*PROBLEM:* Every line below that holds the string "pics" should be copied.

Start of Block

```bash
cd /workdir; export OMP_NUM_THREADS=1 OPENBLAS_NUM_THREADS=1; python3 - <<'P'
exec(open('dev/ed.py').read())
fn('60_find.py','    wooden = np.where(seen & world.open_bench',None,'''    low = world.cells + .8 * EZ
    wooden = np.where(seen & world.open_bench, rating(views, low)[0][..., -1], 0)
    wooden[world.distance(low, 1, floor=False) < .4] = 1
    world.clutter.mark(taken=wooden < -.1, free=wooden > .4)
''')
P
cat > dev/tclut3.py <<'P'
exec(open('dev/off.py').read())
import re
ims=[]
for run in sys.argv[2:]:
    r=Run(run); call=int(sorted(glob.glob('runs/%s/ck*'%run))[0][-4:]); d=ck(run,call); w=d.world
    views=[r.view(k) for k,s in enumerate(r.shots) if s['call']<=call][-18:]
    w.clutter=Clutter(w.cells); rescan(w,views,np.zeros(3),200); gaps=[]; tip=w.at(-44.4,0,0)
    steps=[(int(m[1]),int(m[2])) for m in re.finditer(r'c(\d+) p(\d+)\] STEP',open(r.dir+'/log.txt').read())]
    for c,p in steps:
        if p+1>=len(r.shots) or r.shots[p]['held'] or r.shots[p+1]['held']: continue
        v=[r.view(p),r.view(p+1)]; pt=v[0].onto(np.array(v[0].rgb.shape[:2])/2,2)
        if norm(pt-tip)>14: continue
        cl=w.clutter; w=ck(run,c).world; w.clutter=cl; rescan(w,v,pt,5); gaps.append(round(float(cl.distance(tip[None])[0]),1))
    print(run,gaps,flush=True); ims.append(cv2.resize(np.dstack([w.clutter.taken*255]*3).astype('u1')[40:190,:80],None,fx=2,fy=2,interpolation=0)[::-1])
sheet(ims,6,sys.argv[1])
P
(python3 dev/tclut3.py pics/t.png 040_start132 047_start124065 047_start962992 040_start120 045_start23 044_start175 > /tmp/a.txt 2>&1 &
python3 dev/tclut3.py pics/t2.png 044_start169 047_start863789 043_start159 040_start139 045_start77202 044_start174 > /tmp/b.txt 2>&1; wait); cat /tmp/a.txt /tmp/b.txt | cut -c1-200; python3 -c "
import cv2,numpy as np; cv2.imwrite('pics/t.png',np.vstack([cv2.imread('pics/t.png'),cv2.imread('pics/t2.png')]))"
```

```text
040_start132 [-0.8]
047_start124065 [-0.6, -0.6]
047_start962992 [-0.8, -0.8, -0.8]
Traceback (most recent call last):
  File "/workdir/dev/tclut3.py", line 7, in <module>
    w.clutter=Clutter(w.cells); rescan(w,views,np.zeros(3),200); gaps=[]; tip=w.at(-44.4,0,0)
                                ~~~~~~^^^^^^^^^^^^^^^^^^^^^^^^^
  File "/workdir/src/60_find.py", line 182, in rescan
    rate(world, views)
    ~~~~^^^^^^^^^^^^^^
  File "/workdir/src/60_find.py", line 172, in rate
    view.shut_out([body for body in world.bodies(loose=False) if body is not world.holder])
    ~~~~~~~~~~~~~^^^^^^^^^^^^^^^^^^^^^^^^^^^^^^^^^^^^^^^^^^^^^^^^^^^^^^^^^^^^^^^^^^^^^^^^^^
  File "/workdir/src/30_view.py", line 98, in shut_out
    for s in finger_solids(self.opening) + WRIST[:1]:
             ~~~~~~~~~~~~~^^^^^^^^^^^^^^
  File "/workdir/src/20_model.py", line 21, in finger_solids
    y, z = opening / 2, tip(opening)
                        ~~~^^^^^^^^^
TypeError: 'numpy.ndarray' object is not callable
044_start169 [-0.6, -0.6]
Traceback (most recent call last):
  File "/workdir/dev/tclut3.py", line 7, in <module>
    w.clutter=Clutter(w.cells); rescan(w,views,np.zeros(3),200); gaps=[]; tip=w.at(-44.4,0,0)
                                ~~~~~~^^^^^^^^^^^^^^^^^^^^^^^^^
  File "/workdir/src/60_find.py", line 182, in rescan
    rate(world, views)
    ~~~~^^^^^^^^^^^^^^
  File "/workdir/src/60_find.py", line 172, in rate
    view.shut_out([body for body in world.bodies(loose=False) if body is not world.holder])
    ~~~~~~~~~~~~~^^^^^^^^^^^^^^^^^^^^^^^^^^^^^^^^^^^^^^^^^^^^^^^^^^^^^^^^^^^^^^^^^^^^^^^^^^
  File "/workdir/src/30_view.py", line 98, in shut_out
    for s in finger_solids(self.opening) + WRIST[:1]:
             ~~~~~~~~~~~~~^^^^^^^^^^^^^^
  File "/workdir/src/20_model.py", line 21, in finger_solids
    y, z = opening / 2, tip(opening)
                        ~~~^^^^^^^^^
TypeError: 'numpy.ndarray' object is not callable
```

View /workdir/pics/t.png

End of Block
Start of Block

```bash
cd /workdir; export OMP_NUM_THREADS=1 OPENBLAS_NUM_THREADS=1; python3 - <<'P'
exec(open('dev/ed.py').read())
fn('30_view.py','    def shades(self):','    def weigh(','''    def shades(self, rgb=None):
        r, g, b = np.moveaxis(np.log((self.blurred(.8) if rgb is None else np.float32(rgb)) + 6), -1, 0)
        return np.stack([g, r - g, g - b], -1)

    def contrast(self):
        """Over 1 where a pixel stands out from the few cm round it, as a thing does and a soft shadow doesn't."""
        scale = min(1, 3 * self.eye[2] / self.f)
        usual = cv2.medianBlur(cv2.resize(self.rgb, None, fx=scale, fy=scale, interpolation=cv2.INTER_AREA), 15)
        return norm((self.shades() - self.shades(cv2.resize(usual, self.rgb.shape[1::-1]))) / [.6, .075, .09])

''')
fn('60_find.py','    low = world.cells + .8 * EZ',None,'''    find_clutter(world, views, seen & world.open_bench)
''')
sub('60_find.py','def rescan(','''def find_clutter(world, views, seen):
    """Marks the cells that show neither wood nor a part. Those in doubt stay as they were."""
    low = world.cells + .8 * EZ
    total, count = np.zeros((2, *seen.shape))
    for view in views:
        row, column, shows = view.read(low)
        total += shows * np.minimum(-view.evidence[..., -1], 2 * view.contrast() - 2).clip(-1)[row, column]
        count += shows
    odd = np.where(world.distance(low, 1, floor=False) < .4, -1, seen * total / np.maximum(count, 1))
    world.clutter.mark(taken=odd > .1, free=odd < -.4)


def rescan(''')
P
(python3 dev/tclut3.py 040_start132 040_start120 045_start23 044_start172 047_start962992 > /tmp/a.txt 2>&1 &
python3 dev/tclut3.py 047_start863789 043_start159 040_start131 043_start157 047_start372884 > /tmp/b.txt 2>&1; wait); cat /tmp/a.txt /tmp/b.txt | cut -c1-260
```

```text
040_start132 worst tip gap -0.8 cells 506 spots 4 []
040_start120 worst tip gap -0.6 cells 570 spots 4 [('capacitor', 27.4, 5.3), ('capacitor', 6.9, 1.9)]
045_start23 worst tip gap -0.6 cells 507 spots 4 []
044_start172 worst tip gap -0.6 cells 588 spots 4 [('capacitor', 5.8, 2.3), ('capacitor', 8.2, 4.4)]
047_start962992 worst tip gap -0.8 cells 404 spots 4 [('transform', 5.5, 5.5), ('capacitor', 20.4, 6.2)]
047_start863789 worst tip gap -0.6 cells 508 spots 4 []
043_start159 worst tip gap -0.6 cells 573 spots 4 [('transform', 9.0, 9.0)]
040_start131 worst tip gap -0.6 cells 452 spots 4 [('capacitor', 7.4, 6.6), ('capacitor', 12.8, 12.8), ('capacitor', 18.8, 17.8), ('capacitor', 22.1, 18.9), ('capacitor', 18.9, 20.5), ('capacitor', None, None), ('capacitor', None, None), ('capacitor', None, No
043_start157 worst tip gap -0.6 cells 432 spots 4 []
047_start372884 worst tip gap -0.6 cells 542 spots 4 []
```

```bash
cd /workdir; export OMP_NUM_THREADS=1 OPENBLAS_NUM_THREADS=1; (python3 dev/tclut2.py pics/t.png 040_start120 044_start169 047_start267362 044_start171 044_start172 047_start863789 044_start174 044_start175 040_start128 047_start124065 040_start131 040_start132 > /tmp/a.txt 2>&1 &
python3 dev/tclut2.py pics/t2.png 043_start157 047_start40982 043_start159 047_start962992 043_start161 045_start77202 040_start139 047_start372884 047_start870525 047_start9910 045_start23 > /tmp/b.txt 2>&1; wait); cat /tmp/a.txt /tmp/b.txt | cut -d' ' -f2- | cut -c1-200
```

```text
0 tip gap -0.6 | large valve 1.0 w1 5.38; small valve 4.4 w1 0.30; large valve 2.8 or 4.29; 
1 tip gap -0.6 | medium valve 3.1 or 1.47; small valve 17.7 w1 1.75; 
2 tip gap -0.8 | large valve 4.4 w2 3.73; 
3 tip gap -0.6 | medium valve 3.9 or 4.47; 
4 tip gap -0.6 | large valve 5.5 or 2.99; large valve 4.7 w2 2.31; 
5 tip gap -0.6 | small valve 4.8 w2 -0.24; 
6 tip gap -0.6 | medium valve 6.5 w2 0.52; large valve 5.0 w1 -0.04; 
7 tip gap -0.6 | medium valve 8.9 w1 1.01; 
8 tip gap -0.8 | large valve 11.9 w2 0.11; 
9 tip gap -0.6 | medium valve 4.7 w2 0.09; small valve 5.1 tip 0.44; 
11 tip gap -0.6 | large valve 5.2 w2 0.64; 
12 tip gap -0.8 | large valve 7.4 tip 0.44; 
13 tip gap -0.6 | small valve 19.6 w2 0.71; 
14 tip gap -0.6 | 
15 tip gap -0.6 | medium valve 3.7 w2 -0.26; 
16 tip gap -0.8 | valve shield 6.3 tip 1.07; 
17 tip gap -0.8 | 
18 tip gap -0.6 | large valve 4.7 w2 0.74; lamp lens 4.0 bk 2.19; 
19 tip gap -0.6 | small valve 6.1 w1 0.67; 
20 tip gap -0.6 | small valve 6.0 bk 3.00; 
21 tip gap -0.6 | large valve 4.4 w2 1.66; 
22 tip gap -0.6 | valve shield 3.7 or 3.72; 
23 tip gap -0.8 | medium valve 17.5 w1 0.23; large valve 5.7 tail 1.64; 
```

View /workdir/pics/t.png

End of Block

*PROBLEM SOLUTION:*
(python3 dev/tclut3.py pics/t.png 040_start132 047_start124065 047_start962992 040_start120 045_start23 044_start175 > /tmp/a.txt 2>&1 &
python3 dev/tclut3.py pics/t2.png 044_start169 047_start863789 043_start159 040_start139 045_start77202 044_start174 > /tmp/b.txt 2>&1; wait); cat /tmp/a.txt /tmp/b.txt | cut -c1-200; python3 -c "
import cv2,numpy as np; cv2.imwrite('pics/t.png',np.vstack([cv2.imread('pics/t.png'),cv2.imread('pics/t2.png')]))"
View /workdir/pics/t.png
cd /workdir; export OMP_NUM_THREADS=1 OPENBLAS_NUM_THREADS=1; (python3 dev/tclut2.py pics/t.png 040_start120 044_start169 047_start267362 044_start171 044_start172 047_start863789 044_start174 044_start175 040_start128 047_start124065 040_start131 040_start132 > /tmp/a.txt 2>&1 &
python3 dev/tclut2.py pics/t2.png 043_start157 047_start40982 043_start159 047_start962992 043_start161 045_start77202 040_start139 047_start372884 047_start870525 047_start9910 045_start23 > /tmp/b.txt 2>&1; wait); cat /tmp/a.txt /tmp/b.txt | cut -d' ' -f2- | cut -c1-200
View /workdir/pics/t.png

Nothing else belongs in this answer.